Apollo 16’s cliff‑hanger
On 16 April 1972 Apollo 16 launched, the first expedition to land among the lunar mountains. The crew were John Young, Ken Mattingly and Charles Duke. When they reached the moon and went into orbit, Mattingly told Houston, “It feels like we’re clipping the tops of the trees.” Duke described:
“It did feel like we were right down in the valleys. I couldn’t believe how close we were to the surface… we were rocketing across the surface at about three thousand miles per hour in this low orbit, with mountains and valleys whizzing by. The mountain peaks went by so fast, it gave you the same impression as looking out your car window at fence posts while travelling at seventy miles per hour.”
Young and Duke climbed into the lunar module, while Mattingly stayed in the CSM which they had named Casper. Just after they separated, the CSM was scheduled to make a burn to change orbit but when Mattingly turned the engine on, he reported:
“There is something wrong with the secondary control system in the engine. When I turn it on, it feels as though it is shaking the spacecraft to pieces.”
This was serious – that engine was their ride home! Young thought hard and though he hated to say it, ordered, “Don’t make the burn. We will delay that manoeuvre.”
Their hearts sank down to their boots – two and a half years of training and only 12.9 kilometres from their target and now it looked like they would have to abort and return back to Earth. The two spacecraft circled the Moon in company, anxiously waiting for an answer from Houston.
Duke recalls, “We knew in our minds it was very grim. It looked as if we had two chances to land – slim and none. We were dejected.”
“It was a cliff‑hanger of a mission from where we were sittin’ in the cockpit,” Young said. “The secondary vector control system on the SPS motor wasn’t workin’ right and if they didn’t work right the mission rules said it was no go. The people on the ground did studies at MIT and Rockwell and in the end it worked out just fine.”
Houston advised them that it would be okay even if they had to use the back‑up engine controls.
The mission was equipped with a lunar rover vehicle which set a lunar speed record of over 17 kph. Lindsay:
Back at the Lunar Module after the first excursion, Young put the rover through its paces in front of the movie camera. Duke described the scene: “He’s got about two wheels on the ground. It’s a big rooster tail out of all four wheels and as he turns, he skids the back end, breaks loose just like on snow. Come on back, John… I’ve never seen a driver like this. Hey, when he hits the craters it starts bouncing. That’s when he gets his rooster tail. He makes sharp turns. Hey, that was a good stop. Those wheels just locked.”

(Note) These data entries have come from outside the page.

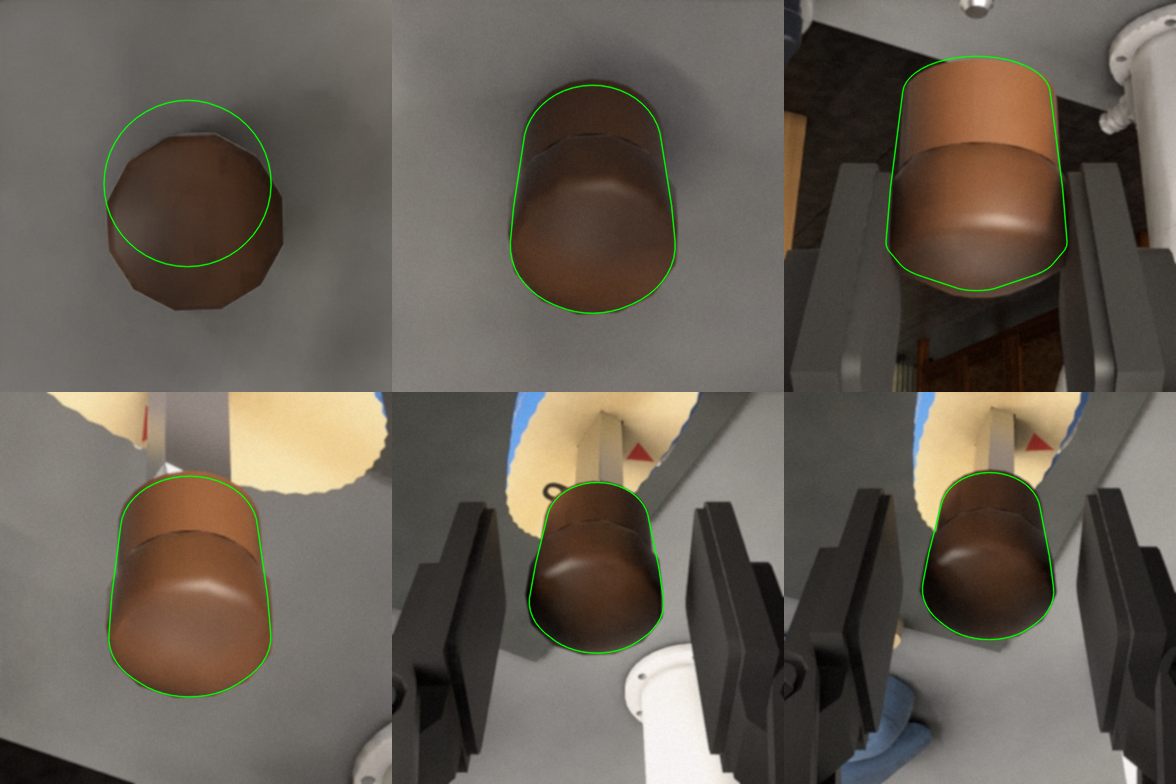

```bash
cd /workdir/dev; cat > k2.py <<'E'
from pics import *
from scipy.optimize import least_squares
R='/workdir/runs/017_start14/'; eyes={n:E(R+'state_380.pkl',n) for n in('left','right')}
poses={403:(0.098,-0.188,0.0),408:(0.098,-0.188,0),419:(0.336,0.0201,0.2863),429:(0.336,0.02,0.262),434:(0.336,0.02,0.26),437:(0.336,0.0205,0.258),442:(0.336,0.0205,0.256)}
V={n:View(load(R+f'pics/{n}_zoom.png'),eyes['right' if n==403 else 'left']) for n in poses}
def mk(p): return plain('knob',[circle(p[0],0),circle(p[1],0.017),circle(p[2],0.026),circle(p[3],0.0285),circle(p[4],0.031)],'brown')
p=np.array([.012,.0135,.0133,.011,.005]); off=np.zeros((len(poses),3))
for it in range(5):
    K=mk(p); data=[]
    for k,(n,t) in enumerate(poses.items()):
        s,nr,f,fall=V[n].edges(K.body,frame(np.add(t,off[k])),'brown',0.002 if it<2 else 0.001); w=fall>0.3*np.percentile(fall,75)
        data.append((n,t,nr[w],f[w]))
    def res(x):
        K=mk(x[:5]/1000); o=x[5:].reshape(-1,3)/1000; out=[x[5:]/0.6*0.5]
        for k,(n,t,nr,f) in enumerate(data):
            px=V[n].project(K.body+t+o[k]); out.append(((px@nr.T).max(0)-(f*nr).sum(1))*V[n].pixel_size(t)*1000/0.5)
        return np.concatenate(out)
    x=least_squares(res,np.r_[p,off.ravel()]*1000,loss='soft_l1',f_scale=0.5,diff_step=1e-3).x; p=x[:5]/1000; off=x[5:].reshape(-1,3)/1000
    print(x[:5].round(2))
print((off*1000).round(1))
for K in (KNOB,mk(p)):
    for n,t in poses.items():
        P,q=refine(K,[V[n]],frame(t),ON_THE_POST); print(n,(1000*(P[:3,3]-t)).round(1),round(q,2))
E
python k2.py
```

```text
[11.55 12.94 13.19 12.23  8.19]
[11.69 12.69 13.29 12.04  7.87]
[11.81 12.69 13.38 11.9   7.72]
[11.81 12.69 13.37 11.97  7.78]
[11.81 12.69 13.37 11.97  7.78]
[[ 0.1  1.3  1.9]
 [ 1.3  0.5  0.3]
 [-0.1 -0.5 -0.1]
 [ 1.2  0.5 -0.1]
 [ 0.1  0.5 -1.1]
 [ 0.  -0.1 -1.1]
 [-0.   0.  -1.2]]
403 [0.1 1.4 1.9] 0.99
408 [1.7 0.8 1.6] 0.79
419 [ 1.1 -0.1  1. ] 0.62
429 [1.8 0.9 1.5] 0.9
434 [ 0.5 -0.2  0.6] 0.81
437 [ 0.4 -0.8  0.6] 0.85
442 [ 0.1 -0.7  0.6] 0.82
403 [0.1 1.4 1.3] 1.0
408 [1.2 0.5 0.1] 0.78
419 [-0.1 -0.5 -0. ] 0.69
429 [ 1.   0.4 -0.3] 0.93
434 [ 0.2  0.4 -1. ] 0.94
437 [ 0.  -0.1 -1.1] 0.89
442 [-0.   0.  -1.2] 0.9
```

Young explains, “We drove it to see how it worked. We had to go up the side of a mountain with slopes more than 200, and I think we did that because we bottomed out the pitch meter. We wanted to see how the vehicle handled. We had the camera there to document it too, which nobody else had done before. It was like driving on ice when you cut the thing too sharp at about 5 or 7 kilometres per hour, it would slide out and go backwards. The stuff on the Moon is very slippery. You don’t hear anything but your suit pumps going when you’re drivin’ in a vacuum. It was very difficult to get in and out of – the Apollo 17 guys had a scoop to pick up rocks without even stopping the rover.”